Upcoming meet-and-greet keeps horses out of slaughterhouse

Standardbred Horse Fan Club hosts an open house Sunday, to meet several horses, play games, and win prizes. - Special to The TIMES
Standardbred Horse Fan Club hosts an open house Sunday, to meet several horses, play games, and win prizes.
— image credit: Special to The TIMES

A local organization is hosting a meet-and-greet with some of its rescue horses Sunday, all while raising funds to continue saving and rehabilitating other race horses from slaughterhouses.

The Standardbred Horse Fan Club was founded by Felicia Allen 11 years ago, and saves off-track horses from race tracks in the Lower Mainland, otherwise destined for slaughter.

Typically standardbred horses, the kind that pull a person in a cart behind them and race around a track, are what Allen said "are the ones that end up at horse slaughter [facilities] the most."

Allen explained that when race horses, which are also called pacers, are no longer usable for racing – sometimes as young as two years old – they're auctioned to "killer-buyers," who slaughter the horses.

"The equestrian community has no use for the pace," she said, noting they have been trained for this one role and have to be re-trained to be rideable, walk, trot, and canter just like any regular horse.

While slaughtering horses is legal in Canada, the U.S. has suspended the practice in recent years, increasing the number of horses slaughtered at Canadian plants, Allen said.

The BC SPCA estimated 100,000 horses are slaughtered each year.
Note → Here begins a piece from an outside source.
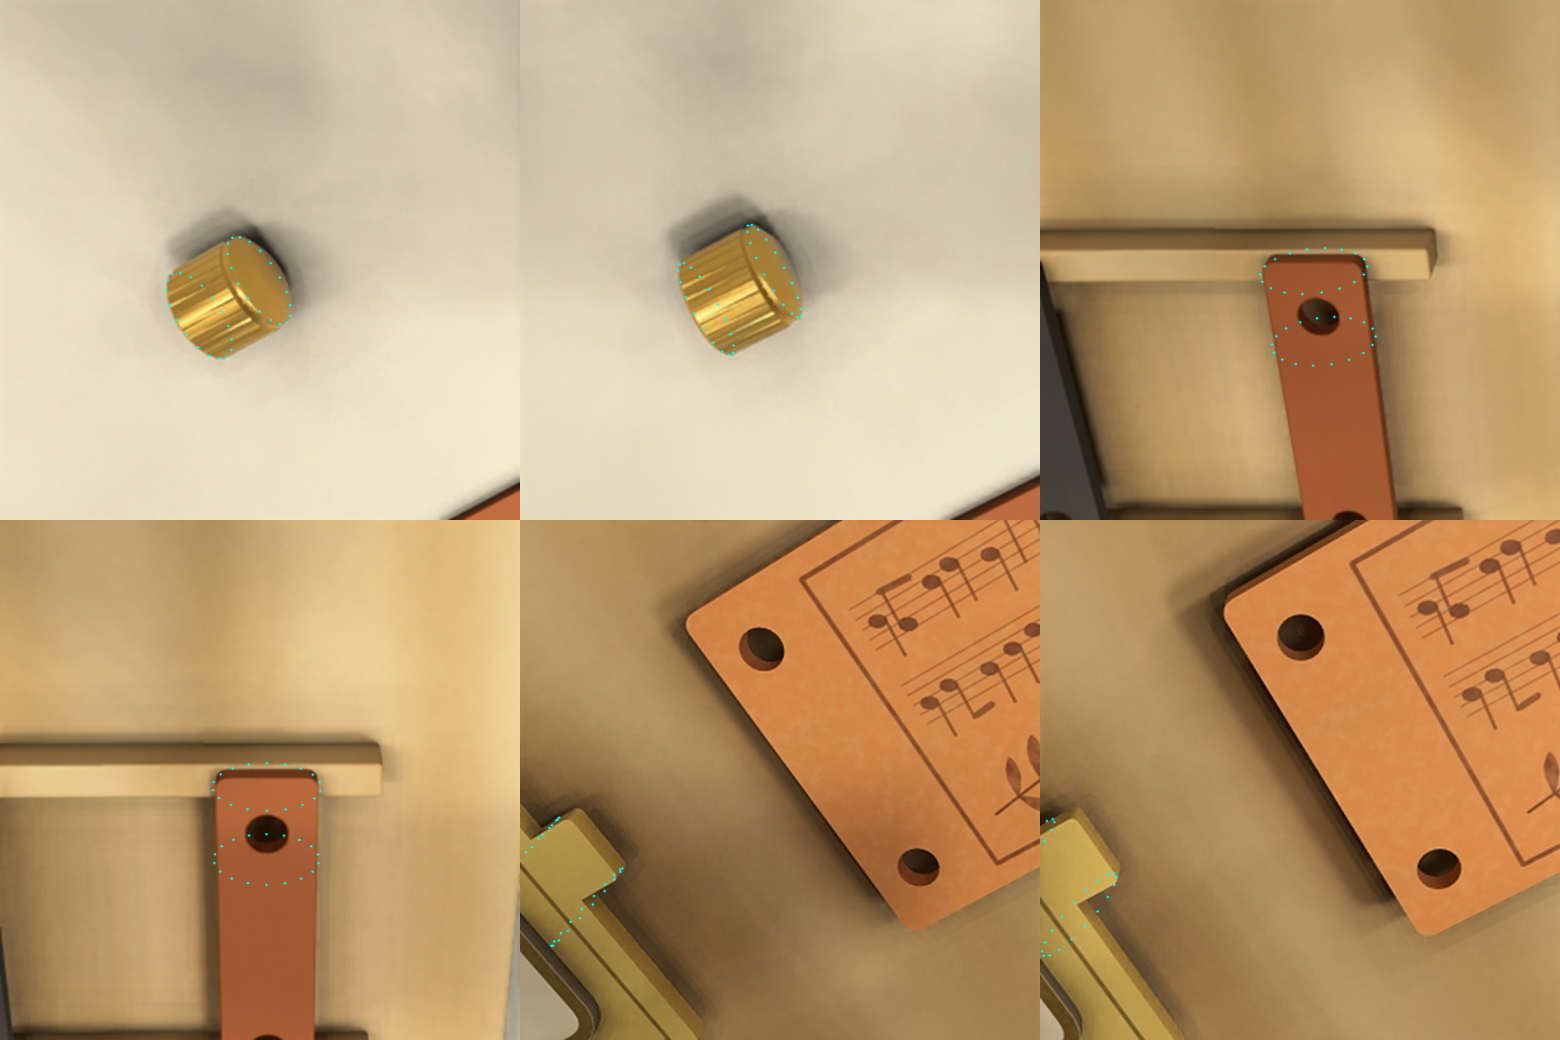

Ultimately, Allen said, these horses should "have a second chance to do what horses do so well: serve their country and their communities."

So, volunteers "go down to the race track," and take any of the unwanted horses, and look to re-home them, Allen continued.

The horses that take longer to be re-homed are brought back to Epona equestrian facility on 12266 240th Street, where volunteers help feed, re-train, and rehabilitate them.

And on Sunday, which is also national Standardbred Horse Day, for $3 per family, Maple Ridge and Pitt Meadows residents can see for themselves how the horses are transitioning from off the track.

Starting at noon until 4 p.m., children's games, mini-tractor rides, and feeding sessions for the horses in a covered arena will be ongoing, as well as photo opportunities and an appearance by Hamlet, the rescue pot-belly pig.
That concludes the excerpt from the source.